One aspect I like about the concept of dividend paying stocks is that the company in question would have a much harder time over-reporting their earnings/value or "cooking the books" (as in an enron situation) because they simply MUST get those quarterly checks out and no amount of fraudulent bookkeeping can satisfy that requirement. It would be extremely obvious if dividend checks bounced or didn't come, and so it is a built in system of checks and balances.
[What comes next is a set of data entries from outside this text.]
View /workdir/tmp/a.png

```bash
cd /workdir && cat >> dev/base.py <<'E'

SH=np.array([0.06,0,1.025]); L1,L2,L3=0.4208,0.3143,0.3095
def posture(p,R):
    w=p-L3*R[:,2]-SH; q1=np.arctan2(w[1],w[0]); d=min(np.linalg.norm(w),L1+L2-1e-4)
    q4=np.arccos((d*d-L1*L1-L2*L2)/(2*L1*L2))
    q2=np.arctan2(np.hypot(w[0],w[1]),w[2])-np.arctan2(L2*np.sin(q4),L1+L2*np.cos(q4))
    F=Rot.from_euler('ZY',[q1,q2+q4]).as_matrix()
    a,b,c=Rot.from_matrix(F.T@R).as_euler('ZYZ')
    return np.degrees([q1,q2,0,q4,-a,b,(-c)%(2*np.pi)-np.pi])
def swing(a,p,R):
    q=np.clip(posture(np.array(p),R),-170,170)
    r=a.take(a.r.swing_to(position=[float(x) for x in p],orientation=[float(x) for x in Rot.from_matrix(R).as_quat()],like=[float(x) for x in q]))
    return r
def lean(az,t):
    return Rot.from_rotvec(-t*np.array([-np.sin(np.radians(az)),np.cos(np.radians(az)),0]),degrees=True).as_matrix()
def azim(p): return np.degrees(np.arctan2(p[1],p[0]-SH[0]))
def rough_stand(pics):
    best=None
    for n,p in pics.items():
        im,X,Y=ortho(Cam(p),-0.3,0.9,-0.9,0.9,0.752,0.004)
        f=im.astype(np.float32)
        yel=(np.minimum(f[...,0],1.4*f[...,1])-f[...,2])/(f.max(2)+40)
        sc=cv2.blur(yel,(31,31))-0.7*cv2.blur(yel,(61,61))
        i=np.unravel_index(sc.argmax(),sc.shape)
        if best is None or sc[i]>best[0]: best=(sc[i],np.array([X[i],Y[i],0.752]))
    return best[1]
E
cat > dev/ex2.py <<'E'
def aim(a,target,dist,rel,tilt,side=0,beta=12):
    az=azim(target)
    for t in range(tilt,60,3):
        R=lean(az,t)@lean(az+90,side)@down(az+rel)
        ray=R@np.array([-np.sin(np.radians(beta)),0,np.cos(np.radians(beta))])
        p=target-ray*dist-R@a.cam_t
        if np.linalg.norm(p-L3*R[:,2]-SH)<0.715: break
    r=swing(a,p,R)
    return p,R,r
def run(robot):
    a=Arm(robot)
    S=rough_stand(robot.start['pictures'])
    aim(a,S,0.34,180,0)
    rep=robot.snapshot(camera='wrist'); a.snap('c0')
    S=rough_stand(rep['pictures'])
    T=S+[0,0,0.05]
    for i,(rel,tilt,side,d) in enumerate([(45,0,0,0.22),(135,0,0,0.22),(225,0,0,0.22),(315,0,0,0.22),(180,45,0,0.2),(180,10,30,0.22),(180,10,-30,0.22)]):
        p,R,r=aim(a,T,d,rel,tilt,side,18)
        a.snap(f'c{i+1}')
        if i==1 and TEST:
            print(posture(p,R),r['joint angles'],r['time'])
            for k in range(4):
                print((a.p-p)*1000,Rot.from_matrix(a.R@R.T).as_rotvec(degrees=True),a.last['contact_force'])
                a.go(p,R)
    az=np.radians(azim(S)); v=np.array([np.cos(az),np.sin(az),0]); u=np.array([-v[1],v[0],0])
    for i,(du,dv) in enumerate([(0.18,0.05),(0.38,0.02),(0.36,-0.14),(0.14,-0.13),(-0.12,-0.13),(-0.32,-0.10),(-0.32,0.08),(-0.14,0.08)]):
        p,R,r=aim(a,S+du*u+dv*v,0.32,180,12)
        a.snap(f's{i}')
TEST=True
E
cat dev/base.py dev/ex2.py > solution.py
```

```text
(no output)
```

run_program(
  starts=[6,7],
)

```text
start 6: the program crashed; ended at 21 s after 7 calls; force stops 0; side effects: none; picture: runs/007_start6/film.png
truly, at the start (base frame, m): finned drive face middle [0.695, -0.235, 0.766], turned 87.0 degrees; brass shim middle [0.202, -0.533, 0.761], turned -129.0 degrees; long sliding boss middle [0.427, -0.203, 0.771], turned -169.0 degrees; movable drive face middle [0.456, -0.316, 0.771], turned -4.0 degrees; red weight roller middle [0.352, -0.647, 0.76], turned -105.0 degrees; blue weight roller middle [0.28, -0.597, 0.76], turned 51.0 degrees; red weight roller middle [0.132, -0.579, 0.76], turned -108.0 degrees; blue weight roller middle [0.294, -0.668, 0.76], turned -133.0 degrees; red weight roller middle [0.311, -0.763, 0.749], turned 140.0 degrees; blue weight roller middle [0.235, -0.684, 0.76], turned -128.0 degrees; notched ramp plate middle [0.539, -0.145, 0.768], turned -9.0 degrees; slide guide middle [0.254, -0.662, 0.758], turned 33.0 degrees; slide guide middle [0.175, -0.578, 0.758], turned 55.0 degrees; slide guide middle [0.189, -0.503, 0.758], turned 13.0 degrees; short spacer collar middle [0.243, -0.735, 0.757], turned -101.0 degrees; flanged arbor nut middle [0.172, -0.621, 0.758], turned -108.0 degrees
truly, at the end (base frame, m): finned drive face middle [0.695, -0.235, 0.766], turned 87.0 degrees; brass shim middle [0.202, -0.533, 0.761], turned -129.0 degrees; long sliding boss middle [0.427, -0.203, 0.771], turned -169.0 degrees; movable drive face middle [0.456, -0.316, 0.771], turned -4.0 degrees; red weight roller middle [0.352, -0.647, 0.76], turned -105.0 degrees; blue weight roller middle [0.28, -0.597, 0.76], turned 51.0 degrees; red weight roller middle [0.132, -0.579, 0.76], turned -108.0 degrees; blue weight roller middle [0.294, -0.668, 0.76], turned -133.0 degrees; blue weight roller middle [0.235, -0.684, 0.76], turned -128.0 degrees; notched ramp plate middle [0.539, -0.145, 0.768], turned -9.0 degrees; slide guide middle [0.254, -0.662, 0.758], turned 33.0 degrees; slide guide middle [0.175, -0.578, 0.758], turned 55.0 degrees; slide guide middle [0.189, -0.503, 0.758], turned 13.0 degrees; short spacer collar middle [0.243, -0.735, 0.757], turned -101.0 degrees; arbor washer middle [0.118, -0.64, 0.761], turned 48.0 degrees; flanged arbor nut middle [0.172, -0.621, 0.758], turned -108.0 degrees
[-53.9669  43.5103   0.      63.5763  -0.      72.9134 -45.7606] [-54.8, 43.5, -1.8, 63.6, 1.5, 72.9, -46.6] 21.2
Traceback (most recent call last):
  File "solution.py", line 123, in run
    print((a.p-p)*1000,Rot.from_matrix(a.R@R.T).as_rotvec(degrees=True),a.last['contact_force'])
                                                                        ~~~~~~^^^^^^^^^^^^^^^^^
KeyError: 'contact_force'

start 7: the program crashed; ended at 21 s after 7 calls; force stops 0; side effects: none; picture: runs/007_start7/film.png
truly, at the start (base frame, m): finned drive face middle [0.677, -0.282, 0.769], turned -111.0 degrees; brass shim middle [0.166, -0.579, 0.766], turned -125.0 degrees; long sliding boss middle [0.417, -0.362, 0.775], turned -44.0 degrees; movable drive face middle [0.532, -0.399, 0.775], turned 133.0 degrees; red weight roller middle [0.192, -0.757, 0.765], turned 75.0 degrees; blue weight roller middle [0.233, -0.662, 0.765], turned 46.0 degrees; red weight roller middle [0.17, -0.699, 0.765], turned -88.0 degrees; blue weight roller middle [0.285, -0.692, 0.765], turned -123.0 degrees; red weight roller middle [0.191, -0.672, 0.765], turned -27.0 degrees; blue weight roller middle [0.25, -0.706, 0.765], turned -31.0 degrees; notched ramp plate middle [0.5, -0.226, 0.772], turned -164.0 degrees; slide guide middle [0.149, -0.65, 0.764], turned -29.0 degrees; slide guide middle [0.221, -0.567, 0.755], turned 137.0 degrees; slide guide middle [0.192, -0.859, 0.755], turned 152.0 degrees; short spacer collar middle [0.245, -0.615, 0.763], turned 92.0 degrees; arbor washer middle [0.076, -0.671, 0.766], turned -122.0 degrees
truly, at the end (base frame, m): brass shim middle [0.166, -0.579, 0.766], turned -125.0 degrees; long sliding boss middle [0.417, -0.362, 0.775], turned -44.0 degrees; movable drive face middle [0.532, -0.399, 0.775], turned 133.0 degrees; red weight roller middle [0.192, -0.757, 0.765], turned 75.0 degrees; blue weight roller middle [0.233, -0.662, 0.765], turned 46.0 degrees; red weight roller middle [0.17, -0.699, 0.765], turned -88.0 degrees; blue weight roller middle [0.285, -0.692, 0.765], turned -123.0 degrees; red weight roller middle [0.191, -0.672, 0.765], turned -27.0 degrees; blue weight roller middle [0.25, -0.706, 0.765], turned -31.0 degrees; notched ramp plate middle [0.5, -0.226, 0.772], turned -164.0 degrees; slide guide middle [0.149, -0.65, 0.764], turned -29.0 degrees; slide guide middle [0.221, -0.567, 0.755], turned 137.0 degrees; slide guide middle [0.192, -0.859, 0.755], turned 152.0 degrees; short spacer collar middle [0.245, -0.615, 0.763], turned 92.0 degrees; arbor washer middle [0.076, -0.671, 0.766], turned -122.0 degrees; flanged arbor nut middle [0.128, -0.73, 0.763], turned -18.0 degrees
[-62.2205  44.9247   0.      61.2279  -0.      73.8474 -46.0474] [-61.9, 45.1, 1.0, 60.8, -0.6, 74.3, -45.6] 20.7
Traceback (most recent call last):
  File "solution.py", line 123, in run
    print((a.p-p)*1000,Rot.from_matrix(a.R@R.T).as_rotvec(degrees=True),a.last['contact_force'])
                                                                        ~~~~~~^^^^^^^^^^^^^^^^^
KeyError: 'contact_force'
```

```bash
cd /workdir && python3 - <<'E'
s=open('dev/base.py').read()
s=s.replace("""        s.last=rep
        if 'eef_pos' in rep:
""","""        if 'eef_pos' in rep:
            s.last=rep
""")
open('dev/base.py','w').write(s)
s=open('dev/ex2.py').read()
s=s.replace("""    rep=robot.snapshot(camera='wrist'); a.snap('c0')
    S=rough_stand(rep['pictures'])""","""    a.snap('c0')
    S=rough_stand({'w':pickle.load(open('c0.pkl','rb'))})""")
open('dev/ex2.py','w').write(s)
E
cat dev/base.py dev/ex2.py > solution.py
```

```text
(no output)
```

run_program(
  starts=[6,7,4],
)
A dividend is never guaranteed, and can be cut at any time. Actually, an argument can be made that a stock which pays a large dividend, all else equal, is inherently more risky. Consider this, if a company which pays a large dividend, finds itself in a situation where it can't pay it, they can either:
1. Reduce/eliminate their dividend.
or
2. Borrow money to pay the dividend.
#1 will likely push their stock down even further, as many investors will have chosen their stock specifically for the dividend. This provides a strong incentive for #2. In fact, we see this all the time. Many dividend stocks don't cut or eliminate their dividend, until
after they've been in trouble for a while, and their price has dropped significantly. As a company, it's arguable they would have been better off
not paying out millions of dollars in dividends when they couldn't afford it. It's easy to see how adding additional liabilities to the companies book, can make their default inherently more risky.
The other aspect I like about investing for dividend income as opposed to capital gain income is that I think it makes the emotional ups and downs of the stock market easier to weather for the average non-professional investor. So basically what the OP eluded to. If you are investing for capital gains only, then you never have any "true" profit until you sell.
This is an illusion, and in actuality the investor holding these individual stocks is taking on much more risk vs simply buying the market index and being more diversified. As mentioned earlier, many dividend stocks have cut or eliminated their dividend,
after dropping 50-60% or more. This is not recommended for anyone seeking FIRE, or currently retired. Many investors lost their shirts after investing in high dividend stocks in the recent past, here are some notable examples:
General Motors
Kodak
J.C. Penny
Barnes & Noble
Washington Mutual
Citigroup
Bank of America
Also, the market index is not capital gain only, it has a dividend too. If you were so inclined, you could construct a 3 fund portfolio, holding 9,417 different stocks worldwide, and 710 different bonds, (60/40 allocation) yielding a bit over 3%. That's almost your whole 4% withdrawal rate right there, and your portfolio will be significantly less risky.
Long story short, if you choose to purchase individual stocks (for any reason), chances are you'll be OK...but why risk it?